Normal values for pediatric arm circumference have been established several times in the literature^8,10-12; however, there are no data regarding normal forearm circumference to our knowledge. The values for arm circumference established in the present study are in agreement with those provided previously in the literature.^8,10-12 Similar to arm and forearm length measurements, established values for arm circumference rely on data taken unilaterally; however, unilateral measurements can be applied bilaterally as the present study found no difference between left and right arm circumferences in the pediatric population. Furthermore, the current study provides the first normal values for forearm circumference in the pediatric population. Neu et al⁹ established average values for forearm cross-sectional area in children using unilateral peripheral quantitative computed tomography. Unfortunately, cross-sectional area measurements of the forearm are impractical for clinical purposes as they either require advanced imaging or are calculated on the basis of complicated equations based on forearm circumference and shape. In contrast, the normal values established for forearm circumference in the current study can be used to quickly and easily examine forearm girth clinically.

The equations for the estimation of arm and forearm length and circumference provide more personalized estimates for normal limb size than the normative values previously reported in the literature. For children with a limb length discrepancy, the healthy, unaffected limb can serve as a control for the evaluation of the affected limb; however, in situations where a child presents with bilateral upper extremity hypoplasia or hyperplasia, diagnosis tends to rely on the established values for arm and forearm length and arm circumference.^3-5,13-15 Previously established average values have been based solely on a child’s age and sex.^7-10,16 The data presented in the current study indicate that the calculation of a child’s expected arm and forearm length and circumference relies on more than just age and sex. The determination of a child’s expected arm length was found to be dependent on height, age, and sex. On the contrary, the calculation of a child’s expected arm circumference depends on weight, age, and sex. The determination of a child’s expected forearm length depends on height, weight, and age, but is independent of his or her sex. The current study provides the first normal values for forearm circumference in the pediatric population. It was determined that a child’s expected forearm circumference can be determined solely from his or her weight. It was also found that a child’s expected arm and forearm length depends on more than just his or her age and sex; therefore, when dealing with bilateral upper limb hypoplasia or hypertrophy, the equations provided by the current study can be used to give a more accurate estimate of a child’s expected arm and forearm length and circumference than a comparison with the normal values currently reported in the literature.
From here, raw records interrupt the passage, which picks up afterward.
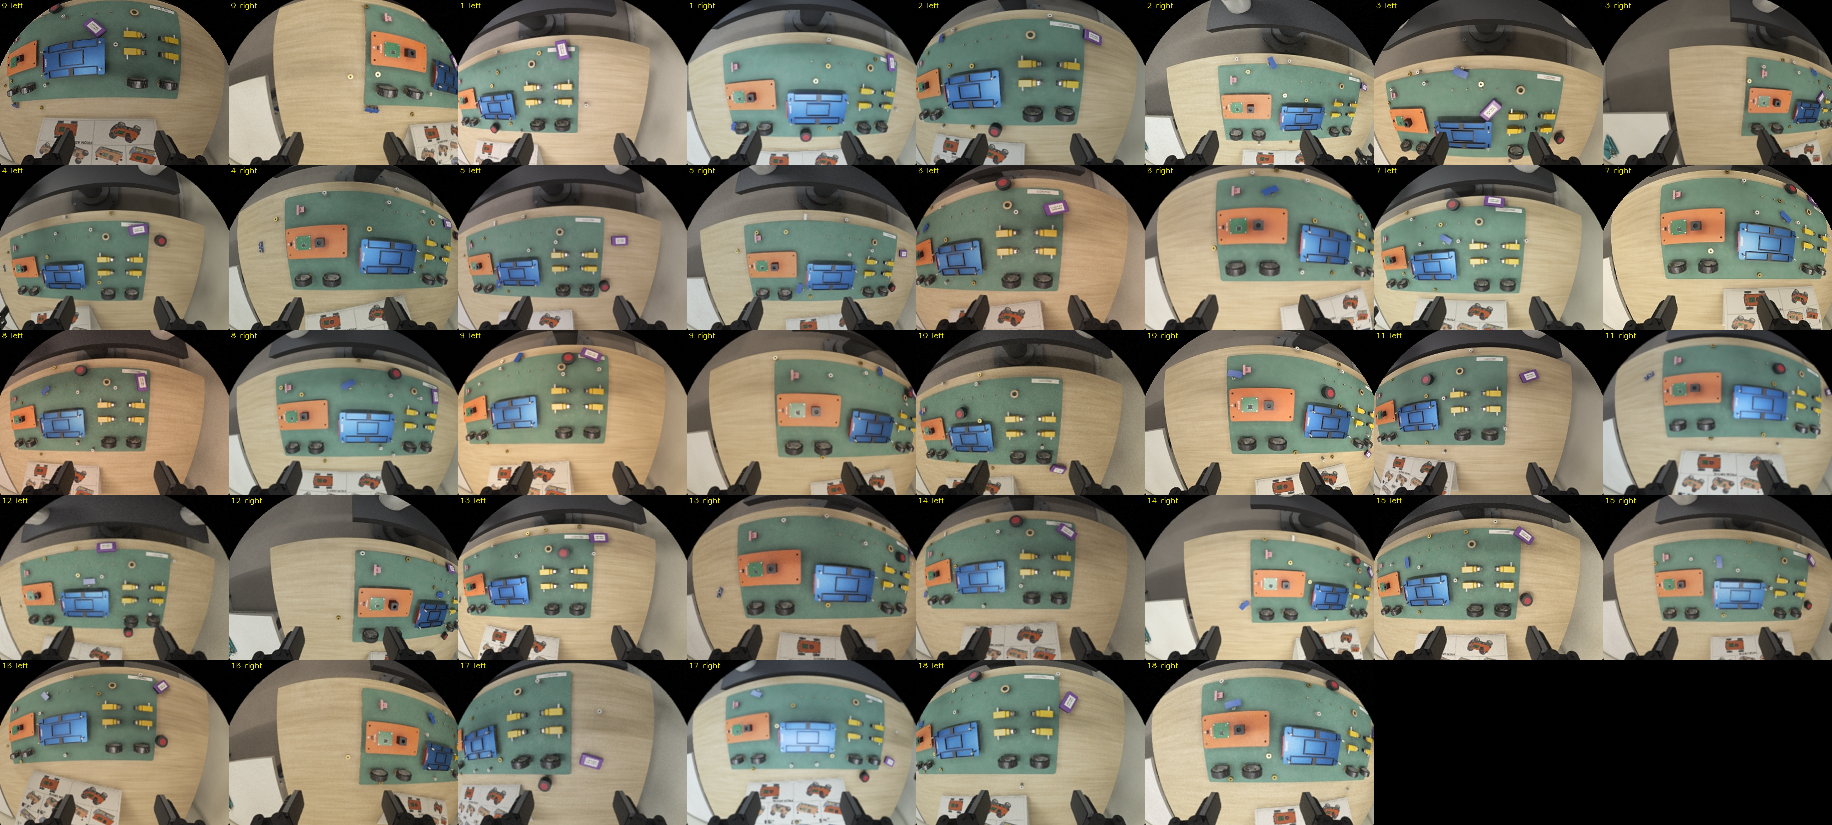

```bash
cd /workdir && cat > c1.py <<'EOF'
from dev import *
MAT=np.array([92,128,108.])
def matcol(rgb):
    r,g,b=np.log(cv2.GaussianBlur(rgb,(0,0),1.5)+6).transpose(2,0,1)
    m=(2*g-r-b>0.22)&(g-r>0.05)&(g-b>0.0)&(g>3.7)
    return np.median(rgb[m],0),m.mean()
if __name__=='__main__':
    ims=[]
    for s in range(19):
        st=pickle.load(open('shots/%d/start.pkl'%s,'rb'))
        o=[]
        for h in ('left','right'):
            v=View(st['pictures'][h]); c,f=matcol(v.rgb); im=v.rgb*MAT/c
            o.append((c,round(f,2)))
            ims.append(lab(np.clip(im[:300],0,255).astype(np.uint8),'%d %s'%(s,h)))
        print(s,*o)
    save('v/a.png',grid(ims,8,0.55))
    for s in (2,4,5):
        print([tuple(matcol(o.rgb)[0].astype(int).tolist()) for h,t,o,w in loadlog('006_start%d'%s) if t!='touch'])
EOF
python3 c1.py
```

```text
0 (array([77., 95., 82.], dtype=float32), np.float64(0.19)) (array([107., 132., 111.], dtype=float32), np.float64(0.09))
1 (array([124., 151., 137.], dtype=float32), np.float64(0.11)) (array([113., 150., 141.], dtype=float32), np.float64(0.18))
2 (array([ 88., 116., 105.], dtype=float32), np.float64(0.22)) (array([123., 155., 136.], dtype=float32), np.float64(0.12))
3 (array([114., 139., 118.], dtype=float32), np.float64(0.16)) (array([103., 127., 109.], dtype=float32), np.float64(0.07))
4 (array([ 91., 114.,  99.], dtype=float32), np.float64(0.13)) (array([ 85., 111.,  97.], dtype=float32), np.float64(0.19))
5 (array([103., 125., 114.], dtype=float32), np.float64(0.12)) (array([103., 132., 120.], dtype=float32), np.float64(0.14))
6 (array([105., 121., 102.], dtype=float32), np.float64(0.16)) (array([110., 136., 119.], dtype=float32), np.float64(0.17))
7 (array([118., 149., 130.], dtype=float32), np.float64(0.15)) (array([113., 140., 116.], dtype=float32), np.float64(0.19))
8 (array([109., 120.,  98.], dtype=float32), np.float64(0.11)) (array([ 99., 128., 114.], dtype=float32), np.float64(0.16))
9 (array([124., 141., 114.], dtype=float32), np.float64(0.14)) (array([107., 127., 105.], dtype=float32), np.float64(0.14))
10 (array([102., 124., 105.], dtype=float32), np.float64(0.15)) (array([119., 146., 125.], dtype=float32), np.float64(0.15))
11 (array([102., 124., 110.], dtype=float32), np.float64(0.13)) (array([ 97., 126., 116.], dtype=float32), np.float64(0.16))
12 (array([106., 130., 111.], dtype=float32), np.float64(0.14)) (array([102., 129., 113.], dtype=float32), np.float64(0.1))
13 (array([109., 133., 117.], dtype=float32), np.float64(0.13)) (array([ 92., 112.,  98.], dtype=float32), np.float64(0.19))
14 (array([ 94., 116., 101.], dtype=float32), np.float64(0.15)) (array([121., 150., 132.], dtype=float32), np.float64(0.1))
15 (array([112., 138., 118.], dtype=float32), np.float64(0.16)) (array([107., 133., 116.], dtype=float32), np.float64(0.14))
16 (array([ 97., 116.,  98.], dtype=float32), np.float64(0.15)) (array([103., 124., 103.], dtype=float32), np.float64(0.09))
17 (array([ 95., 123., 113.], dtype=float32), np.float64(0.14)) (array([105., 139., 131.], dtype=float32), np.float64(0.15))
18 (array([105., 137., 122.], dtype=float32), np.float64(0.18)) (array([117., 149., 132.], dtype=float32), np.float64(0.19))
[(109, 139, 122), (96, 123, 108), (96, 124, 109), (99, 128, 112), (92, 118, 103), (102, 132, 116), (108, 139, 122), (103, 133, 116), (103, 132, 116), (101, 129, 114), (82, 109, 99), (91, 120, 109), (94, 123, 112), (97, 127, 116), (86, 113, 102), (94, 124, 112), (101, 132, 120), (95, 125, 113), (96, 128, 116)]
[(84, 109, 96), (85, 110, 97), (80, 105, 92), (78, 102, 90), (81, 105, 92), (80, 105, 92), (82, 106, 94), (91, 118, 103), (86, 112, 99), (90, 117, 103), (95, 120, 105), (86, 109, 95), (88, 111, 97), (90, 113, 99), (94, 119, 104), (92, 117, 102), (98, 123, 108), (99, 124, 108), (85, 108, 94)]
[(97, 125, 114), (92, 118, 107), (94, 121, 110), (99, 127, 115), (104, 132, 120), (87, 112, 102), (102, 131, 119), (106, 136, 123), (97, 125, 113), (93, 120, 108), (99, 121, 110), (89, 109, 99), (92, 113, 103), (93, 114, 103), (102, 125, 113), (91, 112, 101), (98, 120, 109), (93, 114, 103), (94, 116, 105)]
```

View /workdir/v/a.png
The equations for the determination of arm and forearm length and circumference presented here are limited in that they can only be used to determine a child’s expected upper extremity size at his or her current age based on current physical parameters. To predict the adult length of a child’s arm and forearm, Paley et al¹⁷ provided upper extremity multipliers that can be used in combination with a patient’s age and current arm or forearm length. This method can be used to accurately predict the extent of a child’s limb length discrepancy in adulthood.^18,19 Currently, there is no method for predicting the adulthood circumference of a child’s upper extremity.

Arm and forearm length and circumference are the same bilaterally in the pediatric population, and contralateral limbs can be used for comparison of length and circumference of the arm and forearm in cases of unilateral upper extremity abnormality. Moreover, the present study provides several equations for the determination of a child’s expected arm and forearm length and circumference that are not solely dependent on age and sex like the previously established normative values. These equations can be used to determine a child’s expected arm and forearm length and circumference in situations where the use of a healthy, unaffected limb as a control for the evaluation of the affected limb is not possible.